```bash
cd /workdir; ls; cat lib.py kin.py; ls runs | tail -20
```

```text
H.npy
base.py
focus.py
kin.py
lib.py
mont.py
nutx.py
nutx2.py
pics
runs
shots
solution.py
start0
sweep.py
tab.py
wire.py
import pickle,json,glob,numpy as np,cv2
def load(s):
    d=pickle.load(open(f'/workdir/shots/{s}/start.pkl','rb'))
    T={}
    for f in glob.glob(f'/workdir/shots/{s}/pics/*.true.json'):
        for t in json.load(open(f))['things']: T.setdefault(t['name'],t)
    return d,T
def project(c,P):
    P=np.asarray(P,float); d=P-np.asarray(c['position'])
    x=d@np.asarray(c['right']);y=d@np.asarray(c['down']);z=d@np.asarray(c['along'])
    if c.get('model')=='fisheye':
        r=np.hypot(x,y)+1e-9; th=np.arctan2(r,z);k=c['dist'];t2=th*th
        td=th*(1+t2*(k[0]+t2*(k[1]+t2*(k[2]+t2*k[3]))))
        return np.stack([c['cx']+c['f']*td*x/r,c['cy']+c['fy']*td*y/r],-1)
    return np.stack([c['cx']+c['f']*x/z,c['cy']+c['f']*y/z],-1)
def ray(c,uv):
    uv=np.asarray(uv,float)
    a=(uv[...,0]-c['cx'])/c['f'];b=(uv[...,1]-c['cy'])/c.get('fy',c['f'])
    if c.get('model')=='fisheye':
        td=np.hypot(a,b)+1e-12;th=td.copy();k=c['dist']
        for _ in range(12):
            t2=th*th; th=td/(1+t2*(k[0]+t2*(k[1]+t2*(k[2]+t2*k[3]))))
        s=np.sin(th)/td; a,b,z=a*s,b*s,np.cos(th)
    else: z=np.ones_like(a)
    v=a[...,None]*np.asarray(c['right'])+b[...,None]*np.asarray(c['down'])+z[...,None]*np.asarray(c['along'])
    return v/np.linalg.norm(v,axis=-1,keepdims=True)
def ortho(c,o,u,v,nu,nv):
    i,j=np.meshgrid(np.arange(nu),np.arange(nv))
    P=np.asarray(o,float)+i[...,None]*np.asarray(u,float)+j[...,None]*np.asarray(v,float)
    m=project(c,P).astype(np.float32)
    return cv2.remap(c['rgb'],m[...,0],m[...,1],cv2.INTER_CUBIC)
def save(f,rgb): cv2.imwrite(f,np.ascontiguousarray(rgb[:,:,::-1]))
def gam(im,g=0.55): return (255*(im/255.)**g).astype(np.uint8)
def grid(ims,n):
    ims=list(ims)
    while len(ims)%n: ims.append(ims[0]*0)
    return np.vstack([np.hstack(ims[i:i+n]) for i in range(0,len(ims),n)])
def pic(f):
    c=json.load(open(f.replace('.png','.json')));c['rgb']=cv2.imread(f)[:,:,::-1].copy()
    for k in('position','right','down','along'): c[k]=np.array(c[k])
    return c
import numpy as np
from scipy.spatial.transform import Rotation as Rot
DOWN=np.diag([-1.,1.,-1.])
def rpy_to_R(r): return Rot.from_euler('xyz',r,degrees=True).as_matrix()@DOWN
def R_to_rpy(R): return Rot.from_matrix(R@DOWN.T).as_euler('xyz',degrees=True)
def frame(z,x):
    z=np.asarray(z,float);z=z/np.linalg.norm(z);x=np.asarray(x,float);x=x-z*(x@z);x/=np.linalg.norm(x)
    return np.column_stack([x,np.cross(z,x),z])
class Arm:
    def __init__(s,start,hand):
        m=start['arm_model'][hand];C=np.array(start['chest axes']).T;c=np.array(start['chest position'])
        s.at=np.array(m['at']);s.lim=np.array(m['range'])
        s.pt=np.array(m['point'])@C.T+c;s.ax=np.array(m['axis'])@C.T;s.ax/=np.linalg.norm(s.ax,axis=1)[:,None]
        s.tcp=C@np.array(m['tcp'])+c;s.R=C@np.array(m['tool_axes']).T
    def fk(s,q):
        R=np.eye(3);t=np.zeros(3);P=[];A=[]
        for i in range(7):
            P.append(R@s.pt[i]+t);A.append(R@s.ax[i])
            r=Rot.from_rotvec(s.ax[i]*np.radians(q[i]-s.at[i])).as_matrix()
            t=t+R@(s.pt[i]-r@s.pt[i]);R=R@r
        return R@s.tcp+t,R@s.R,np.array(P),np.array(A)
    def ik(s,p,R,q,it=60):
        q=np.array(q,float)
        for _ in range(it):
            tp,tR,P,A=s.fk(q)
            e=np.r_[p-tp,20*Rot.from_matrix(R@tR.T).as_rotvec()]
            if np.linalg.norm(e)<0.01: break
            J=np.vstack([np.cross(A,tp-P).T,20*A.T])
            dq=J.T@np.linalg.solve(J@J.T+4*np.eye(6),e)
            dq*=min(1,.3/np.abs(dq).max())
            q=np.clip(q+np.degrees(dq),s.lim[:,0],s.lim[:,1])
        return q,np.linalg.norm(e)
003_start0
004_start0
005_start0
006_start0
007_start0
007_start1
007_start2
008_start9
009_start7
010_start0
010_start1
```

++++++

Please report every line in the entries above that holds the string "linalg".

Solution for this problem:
    return v/np.linalg.norm(v,axis=-1,keepdims=True)
    z=np.asarray(z,float);z=z/np.linalg.norm(z);x=np.asarray(x,float);x=x-z*(x@z);x/=np.linalg.norm(x)
        s.pt=np.array(m['point'])@C.T+c;s.ax=np.array(m['axis'])@C.T;s.ax/=np.linalg.norm(s.ax,axis=1)[:,None]
            if np.linalg.norm(e)<0.01: break
            dq=J.T@np.linalg.solve(J@J.T+4*np.eye(6),e)
        return q,np.linalg.norm(e)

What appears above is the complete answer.